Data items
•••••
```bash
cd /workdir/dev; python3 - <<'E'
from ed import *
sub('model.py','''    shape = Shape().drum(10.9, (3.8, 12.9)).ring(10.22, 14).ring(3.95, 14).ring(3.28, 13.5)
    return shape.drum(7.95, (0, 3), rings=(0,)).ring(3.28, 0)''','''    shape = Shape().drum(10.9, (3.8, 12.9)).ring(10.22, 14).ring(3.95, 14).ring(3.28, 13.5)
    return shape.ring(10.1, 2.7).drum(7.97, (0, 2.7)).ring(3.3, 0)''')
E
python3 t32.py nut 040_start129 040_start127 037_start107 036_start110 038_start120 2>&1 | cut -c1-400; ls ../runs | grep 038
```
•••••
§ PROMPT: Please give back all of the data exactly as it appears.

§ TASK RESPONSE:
```bash
cd /workdir/dev; python3 - <<'E'
from ed import *
sub('model.py','''    shape = Shape().drum(10.9, (3.8, 12.9)).ring(10.22, 14).ring(3.95, 14).ring(3.28, 13.5)
    return shape.drum(7.95, (0, 3), rings=(0,)).ring(3.28, 0)''','''    shape = Shape().drum(10.9, (3.8, 12.9)).ring(10.22, 14).ring(3.95, 14).ring(3.28, 13.5)
    return shape.ring(10.1, 2.7).drum(7.97, (0, 2.7)).ring(3.3, 0)''')
E
python3 t32.py nut 040_start129 040_start127 037_start107 036_start110 038_start120 2>&1 | cut -c1-400; ls ../runs | grep 038
```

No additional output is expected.